AMNESTY WATCH: Amnesty Dispute Exposes Fight Over Labor, Immigration Numbers
Fundamental disputes over the scale of legal immigration and border security are stalling the push by GOP leaders for a quick amnesty deal that could allow some form of legal status to at least 1.8 million young illegals.
“We’re focused on doing what we told the American people we were going to do, what they elected us to do, and we promised them we would do,” said Ohio Rep. Jim Jordan, co-chair of the House Freedom Caucus, who is facing the pro-amnesty GOP leaders in the closed-door negotiations. Americans’ goals, he said, are to:
build the border security wall, end chain migration, stop the crazy lottery system, reform our asylum laws, and deal with sanctuary city law. And when we do all those things — the President has been very clear — we can address the DACA situation.

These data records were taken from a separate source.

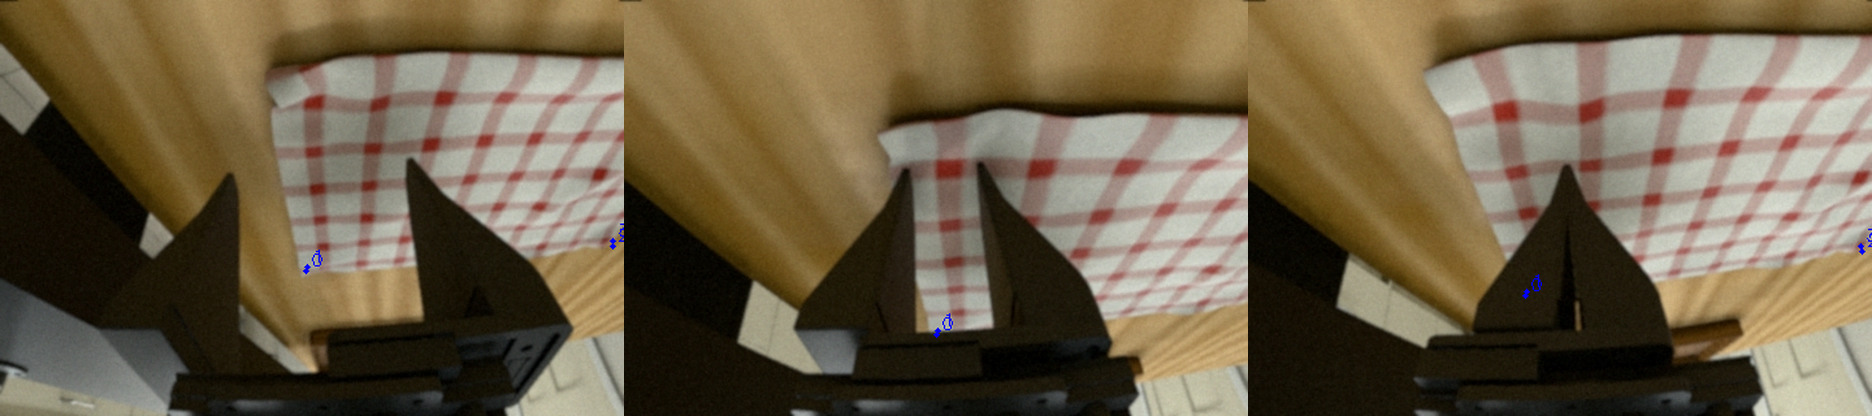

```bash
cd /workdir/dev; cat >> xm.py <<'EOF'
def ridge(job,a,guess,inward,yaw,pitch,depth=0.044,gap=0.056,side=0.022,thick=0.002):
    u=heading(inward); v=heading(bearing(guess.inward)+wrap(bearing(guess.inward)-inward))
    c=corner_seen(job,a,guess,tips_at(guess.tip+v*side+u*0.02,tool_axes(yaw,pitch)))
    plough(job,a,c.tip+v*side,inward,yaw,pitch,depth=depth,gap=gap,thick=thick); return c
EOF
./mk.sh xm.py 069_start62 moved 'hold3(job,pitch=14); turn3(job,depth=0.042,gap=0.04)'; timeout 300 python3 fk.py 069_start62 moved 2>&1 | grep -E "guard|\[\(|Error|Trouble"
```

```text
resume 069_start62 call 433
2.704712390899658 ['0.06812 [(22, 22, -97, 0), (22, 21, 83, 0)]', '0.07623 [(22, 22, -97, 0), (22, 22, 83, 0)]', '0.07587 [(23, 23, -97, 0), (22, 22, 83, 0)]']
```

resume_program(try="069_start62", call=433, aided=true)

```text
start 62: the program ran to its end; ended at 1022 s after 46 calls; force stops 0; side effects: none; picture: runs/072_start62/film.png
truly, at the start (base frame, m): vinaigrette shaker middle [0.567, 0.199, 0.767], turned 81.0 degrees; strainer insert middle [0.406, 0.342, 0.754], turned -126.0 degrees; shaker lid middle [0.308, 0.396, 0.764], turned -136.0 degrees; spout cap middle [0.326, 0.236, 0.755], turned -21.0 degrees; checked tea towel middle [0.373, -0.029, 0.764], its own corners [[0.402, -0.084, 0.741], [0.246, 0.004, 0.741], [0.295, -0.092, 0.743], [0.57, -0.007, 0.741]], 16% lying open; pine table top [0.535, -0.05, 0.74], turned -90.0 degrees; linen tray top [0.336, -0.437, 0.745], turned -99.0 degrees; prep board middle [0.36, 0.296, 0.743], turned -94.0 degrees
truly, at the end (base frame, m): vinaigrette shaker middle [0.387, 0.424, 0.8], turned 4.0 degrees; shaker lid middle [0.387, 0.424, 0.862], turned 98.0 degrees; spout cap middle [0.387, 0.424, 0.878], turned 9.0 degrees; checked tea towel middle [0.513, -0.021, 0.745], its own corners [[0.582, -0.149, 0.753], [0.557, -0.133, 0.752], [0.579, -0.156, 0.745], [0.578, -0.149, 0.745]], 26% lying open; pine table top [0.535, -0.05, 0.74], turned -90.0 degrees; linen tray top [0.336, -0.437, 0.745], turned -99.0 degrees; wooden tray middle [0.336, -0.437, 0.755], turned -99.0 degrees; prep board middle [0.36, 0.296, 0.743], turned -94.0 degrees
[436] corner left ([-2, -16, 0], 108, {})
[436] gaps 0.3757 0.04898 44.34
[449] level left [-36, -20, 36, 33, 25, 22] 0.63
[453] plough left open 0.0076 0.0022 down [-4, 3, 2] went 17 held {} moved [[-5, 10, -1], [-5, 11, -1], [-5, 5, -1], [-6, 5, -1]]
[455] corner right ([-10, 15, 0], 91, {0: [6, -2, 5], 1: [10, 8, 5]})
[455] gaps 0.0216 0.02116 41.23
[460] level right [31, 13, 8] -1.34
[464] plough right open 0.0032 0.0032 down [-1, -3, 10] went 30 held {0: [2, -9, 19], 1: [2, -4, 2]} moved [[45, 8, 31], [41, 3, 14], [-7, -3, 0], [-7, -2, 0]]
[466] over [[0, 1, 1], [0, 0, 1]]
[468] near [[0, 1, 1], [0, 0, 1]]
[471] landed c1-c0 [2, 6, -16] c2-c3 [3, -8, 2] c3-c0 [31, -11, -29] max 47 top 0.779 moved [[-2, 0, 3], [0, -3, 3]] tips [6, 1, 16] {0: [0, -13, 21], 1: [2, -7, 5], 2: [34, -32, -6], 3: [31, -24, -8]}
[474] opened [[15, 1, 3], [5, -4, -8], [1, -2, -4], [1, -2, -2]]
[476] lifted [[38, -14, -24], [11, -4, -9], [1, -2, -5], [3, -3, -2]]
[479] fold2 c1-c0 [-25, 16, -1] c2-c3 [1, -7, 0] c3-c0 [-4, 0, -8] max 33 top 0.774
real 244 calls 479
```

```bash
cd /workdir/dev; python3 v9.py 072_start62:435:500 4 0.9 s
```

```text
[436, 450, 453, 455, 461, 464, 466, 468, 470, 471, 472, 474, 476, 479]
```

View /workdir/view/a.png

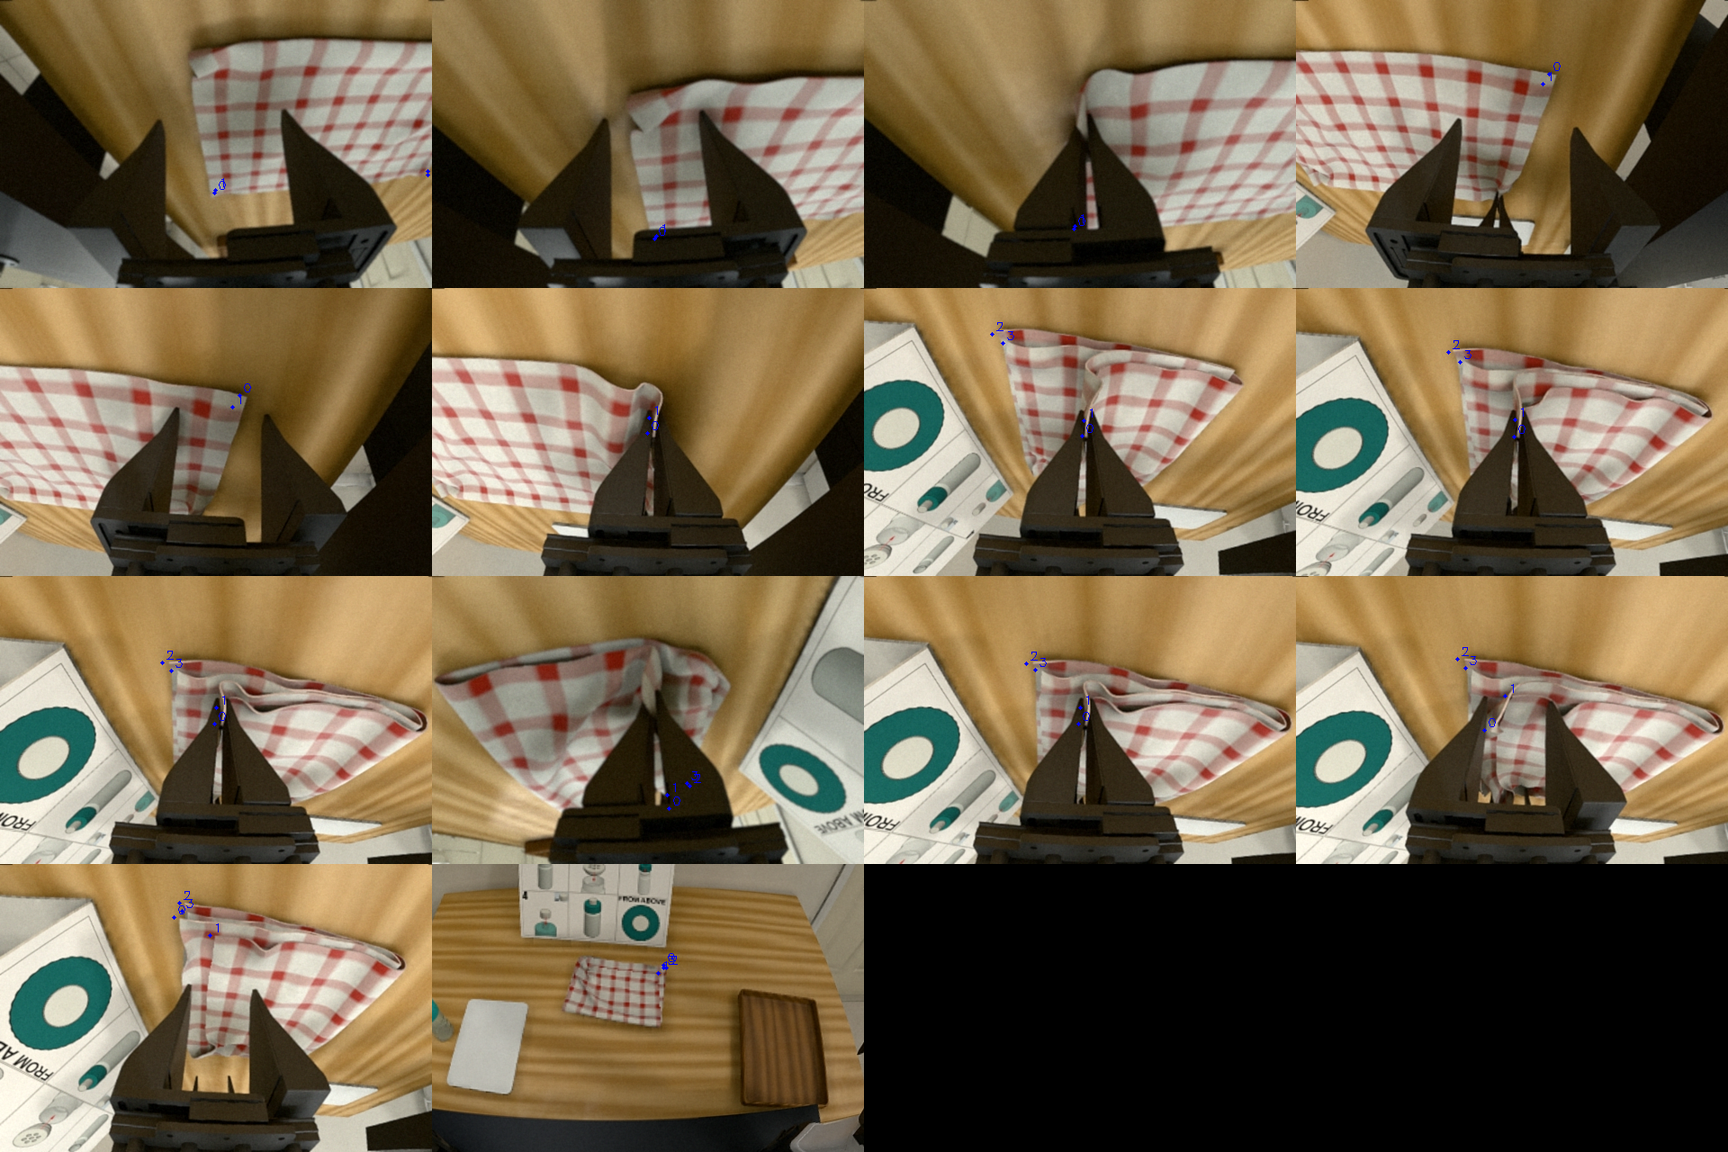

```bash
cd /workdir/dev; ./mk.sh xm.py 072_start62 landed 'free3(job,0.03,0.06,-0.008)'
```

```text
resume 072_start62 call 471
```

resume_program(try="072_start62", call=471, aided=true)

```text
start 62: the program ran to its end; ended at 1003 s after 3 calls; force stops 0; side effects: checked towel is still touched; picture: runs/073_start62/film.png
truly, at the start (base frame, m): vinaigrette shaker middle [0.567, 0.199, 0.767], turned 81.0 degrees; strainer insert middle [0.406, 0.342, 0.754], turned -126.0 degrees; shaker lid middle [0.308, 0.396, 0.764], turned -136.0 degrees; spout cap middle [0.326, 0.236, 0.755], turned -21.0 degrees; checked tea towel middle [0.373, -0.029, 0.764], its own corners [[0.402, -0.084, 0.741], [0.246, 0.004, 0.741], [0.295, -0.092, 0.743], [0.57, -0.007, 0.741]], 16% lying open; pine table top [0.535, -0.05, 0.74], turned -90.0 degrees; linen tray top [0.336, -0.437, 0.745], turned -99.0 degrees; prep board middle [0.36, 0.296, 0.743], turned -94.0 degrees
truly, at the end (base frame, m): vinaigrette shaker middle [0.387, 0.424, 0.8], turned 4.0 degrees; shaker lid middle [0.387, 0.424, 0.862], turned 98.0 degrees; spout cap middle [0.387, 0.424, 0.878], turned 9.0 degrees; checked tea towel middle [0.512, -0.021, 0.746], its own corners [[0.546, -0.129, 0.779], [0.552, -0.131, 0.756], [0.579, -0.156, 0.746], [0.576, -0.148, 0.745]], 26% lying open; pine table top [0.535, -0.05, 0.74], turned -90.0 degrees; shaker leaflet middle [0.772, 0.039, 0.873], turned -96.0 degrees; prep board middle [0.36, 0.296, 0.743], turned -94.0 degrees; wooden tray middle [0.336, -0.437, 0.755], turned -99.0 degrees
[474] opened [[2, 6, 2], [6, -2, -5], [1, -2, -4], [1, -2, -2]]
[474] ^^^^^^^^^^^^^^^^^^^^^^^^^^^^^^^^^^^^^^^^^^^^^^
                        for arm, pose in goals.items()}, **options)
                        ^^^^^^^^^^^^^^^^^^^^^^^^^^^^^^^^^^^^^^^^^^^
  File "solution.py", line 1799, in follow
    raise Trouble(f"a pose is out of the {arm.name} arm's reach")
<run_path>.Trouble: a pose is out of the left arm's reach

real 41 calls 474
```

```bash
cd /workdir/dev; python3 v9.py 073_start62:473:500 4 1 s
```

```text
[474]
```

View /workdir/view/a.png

Pro-amnesty advocates declared last week that a deal was close — but only because they were eager to sideline the many disagreements about civic security, wages and the economy which surround the promised amnesty. For example, GOP Rep. Carlos Curbelo, a leader in the discharge-petition amnesty group, declared June 8 that an amnesty deal was 80 percent complete:
.@RepCurbelo says 80 percent of a DACA/immigration plan is agreed to. Working out details of the rest now. Outline has been put to paper; bill could come early next week— Scott Wong (@scottwongDC) June 8, 2018
But Curbelo’s goals — a big amnesty and no cuts in legal immigration — are the goals of business groups who want the federal government to import 1 million new customers and workers every year, no matter the economic impact on the 4 million Americans who turn 18 each year, or the civic impact on 330 million Americans.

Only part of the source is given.